Q17. Looking back, what do you see as the through-line across pub campaigns, strikes, and anti-fascism?
The constant is coalition practicalities: Black and Asian leadership setting stakes; trade unions and students providing bodies and leverage; direct action engineered for visibility; transnational linkages converting local grievances into structural pressure. The repertoire evolved, but the grammar remained: make racism costly, make solidarity visible, keep the narrative in motion.
Q18. Where do you want this history to land now?
I want usable history: discrete case studies with faces and names on walls—Mickey Shore, George Powell, Decka, Henri McLean, Margaret Gardner, and others. Visual genealogies should show interlocking struggles as civic projects rooted in universal human rights. That means scanning and annotating materials, mapping relations, and creating educational scaffolds.
Q19. Any final reflections on method for researchers, curators, or students?

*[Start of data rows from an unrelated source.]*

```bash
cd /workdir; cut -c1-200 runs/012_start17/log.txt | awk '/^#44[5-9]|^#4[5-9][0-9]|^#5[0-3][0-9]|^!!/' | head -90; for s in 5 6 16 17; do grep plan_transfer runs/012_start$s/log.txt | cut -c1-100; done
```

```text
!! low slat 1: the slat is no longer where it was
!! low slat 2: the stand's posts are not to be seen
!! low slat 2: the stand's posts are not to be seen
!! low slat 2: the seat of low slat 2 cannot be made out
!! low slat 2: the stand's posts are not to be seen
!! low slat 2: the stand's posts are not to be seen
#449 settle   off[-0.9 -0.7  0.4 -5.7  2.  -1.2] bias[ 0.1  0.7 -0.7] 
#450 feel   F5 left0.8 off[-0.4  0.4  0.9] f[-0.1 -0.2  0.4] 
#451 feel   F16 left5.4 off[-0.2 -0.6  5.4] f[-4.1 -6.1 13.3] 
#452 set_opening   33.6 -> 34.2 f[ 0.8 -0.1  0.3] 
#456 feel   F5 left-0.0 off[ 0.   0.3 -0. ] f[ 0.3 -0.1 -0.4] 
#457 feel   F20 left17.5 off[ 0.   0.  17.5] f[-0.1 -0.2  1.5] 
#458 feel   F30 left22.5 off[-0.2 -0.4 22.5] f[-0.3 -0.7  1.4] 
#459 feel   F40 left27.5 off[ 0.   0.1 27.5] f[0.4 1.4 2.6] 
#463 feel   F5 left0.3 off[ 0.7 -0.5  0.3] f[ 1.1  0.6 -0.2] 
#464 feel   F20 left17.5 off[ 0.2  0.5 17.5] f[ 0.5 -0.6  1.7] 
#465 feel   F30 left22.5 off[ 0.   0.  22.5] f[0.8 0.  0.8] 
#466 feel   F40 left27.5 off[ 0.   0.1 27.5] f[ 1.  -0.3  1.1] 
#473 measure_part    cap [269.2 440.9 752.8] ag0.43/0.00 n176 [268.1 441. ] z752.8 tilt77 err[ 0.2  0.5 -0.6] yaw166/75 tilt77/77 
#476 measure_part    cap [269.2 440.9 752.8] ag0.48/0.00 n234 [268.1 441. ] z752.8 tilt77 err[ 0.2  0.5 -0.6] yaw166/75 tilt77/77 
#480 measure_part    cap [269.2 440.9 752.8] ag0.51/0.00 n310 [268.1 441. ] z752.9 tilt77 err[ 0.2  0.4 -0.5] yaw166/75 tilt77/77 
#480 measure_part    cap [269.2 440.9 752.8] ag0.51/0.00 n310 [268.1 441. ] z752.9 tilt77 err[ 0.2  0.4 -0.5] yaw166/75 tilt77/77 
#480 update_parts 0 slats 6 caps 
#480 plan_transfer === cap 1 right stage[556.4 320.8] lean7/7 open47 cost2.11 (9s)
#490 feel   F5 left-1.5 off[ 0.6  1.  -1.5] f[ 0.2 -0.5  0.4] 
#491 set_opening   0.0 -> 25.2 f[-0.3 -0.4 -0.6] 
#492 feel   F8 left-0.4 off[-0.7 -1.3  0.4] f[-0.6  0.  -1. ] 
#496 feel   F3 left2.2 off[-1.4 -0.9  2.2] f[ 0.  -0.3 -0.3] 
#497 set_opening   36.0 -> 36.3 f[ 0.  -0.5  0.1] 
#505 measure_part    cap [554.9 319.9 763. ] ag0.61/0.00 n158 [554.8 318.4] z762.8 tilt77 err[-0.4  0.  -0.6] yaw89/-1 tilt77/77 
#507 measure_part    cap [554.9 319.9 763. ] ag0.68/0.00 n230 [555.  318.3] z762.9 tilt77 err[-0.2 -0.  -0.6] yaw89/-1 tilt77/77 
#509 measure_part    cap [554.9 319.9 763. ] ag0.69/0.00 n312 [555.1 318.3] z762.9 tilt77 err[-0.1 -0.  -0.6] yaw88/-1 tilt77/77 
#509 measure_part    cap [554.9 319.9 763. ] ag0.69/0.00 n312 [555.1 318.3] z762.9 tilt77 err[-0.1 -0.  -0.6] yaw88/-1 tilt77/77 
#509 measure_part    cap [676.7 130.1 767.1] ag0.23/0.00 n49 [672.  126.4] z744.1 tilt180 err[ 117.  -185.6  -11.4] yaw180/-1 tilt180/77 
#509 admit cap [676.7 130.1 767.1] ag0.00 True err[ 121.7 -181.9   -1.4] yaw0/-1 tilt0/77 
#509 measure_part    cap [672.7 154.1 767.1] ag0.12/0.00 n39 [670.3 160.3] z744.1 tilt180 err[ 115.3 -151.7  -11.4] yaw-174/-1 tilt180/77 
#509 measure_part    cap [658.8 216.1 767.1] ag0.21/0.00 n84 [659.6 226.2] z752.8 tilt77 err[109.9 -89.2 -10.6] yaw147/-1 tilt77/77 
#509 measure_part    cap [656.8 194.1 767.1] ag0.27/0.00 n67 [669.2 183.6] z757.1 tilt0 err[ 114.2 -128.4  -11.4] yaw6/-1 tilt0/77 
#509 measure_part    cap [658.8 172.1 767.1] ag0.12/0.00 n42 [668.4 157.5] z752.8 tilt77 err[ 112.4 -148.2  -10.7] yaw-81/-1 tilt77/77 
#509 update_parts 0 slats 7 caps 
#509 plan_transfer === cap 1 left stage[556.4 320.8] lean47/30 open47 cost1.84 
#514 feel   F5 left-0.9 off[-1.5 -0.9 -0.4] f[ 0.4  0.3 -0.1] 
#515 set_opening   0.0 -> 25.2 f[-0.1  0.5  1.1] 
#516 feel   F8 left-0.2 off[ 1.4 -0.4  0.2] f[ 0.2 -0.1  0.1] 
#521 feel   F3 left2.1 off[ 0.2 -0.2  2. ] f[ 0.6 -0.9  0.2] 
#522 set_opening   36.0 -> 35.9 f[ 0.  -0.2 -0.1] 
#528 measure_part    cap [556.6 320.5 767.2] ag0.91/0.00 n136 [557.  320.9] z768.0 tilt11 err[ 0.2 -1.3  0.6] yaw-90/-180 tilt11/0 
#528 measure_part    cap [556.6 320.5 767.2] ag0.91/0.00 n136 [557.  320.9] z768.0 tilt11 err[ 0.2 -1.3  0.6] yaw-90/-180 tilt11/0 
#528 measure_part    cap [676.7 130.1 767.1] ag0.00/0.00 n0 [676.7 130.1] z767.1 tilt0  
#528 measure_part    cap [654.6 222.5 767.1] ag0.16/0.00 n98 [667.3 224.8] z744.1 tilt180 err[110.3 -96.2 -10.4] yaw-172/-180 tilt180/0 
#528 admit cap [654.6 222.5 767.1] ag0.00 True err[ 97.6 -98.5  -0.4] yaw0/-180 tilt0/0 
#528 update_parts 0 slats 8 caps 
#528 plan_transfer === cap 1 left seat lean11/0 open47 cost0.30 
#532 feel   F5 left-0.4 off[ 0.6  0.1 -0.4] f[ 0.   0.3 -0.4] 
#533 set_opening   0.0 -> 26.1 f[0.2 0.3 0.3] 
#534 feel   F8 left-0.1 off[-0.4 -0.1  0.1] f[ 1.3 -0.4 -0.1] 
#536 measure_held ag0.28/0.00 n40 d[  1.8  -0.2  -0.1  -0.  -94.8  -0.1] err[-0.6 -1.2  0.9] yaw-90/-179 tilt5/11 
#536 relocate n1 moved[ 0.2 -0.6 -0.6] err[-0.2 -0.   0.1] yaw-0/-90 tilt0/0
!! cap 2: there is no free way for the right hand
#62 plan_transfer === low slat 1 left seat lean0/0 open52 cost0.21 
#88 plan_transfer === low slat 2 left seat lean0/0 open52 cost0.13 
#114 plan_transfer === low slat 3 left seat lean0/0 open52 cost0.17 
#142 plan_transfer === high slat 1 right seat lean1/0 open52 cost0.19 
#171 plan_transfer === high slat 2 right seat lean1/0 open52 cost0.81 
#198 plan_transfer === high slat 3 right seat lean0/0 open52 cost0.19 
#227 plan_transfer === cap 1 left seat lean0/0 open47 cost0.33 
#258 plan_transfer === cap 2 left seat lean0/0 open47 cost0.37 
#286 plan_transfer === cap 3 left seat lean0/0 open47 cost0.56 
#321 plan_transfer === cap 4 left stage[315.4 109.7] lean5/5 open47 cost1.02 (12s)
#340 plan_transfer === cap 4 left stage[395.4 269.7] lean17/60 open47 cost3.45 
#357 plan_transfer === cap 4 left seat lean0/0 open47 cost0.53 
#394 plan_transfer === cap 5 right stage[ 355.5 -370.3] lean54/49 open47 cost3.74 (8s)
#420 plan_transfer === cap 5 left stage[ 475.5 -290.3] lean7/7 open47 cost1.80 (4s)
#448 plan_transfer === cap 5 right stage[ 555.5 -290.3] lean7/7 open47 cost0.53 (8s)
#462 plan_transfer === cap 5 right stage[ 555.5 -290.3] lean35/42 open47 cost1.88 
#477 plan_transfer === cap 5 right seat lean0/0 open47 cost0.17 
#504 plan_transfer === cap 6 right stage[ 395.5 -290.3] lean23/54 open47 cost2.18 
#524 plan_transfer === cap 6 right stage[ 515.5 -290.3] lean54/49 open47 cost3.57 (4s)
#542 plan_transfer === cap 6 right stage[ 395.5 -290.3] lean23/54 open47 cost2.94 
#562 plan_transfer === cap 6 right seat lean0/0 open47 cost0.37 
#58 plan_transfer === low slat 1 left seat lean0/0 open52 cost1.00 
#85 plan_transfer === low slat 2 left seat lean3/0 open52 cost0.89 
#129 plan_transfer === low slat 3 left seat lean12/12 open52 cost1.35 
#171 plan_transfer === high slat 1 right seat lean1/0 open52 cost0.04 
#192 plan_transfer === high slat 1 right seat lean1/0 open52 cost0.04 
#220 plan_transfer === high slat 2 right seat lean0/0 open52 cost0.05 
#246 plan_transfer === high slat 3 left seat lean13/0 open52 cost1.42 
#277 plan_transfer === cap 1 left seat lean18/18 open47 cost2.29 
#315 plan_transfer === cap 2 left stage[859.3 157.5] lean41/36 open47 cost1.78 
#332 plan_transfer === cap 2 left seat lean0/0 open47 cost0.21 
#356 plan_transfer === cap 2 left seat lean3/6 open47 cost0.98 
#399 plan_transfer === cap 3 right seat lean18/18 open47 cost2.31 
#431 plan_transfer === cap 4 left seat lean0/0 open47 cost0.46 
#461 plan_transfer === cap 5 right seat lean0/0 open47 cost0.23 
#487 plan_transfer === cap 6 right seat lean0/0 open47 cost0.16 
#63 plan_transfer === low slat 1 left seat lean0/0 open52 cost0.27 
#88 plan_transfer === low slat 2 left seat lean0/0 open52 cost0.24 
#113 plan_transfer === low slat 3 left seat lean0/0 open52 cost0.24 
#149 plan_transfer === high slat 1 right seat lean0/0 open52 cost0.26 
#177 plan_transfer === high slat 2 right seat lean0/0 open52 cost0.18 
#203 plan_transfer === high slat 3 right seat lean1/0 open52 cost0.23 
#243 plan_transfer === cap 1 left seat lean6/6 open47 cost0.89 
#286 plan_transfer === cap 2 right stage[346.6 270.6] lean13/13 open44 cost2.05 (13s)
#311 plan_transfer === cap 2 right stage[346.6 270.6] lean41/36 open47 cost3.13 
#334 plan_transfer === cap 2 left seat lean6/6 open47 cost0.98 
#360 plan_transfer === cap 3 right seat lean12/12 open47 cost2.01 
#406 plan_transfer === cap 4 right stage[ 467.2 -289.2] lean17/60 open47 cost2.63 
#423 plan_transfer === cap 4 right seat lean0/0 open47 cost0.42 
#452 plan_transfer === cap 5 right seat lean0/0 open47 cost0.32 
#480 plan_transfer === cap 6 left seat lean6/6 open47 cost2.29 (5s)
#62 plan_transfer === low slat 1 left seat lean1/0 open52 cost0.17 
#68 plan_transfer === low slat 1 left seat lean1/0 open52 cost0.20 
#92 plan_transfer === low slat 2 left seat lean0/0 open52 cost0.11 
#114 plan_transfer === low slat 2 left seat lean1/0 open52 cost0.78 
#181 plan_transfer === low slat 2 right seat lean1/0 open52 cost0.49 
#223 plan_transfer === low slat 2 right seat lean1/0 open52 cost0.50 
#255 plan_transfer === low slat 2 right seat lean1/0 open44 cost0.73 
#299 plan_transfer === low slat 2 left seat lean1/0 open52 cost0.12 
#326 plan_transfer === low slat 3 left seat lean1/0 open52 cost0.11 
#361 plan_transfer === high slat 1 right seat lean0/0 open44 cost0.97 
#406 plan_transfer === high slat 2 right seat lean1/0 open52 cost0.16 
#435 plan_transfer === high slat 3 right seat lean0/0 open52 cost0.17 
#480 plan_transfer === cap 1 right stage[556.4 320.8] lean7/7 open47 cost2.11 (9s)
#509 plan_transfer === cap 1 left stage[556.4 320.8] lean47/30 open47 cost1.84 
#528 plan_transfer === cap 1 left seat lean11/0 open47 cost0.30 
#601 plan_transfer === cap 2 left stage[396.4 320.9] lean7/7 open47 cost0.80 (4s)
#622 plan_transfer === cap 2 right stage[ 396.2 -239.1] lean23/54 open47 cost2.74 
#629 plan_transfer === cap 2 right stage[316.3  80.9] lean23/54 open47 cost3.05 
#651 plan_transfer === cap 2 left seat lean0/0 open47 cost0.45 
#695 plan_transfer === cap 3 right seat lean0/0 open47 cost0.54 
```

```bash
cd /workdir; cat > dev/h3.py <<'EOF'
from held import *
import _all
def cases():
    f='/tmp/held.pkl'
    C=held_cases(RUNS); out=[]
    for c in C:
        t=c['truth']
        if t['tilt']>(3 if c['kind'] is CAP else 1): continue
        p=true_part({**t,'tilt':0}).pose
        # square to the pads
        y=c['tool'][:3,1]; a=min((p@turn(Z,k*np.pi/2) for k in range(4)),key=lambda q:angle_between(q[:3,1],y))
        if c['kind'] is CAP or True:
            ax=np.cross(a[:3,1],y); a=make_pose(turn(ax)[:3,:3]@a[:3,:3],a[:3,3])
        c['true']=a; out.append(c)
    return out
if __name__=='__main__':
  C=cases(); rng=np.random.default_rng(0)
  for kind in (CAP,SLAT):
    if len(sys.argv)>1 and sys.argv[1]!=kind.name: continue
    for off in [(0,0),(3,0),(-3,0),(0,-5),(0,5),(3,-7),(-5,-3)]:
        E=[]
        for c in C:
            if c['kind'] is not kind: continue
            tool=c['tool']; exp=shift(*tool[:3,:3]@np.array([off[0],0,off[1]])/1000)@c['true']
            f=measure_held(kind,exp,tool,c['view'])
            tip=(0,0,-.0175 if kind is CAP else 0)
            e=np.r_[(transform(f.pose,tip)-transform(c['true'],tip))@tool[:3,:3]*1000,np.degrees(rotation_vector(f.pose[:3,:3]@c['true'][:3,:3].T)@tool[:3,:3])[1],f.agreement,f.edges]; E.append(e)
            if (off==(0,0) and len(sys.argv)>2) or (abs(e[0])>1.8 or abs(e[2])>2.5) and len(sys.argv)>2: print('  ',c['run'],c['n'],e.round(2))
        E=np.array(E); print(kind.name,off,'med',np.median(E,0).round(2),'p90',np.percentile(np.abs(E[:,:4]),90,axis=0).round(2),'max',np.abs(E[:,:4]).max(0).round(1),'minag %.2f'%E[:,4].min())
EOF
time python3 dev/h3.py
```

Three suggestions: (1) Read the minutes—Trades Council, cross-referenced to press and ephemera. (2) Follow the networks—dock unions to factory floors, May ’68 to Nottingham pubs. (3) Honour vernacular art—pamphlets, badges, cartoons, set-lists were aesthetic labour. Above all, keep the coalition lens: Nottingham’s story is about Black and Asian leadership joined by trade unionists, students, feminists, and faith-adjacent actors, improvising tactics that linked local struggles to global circuits.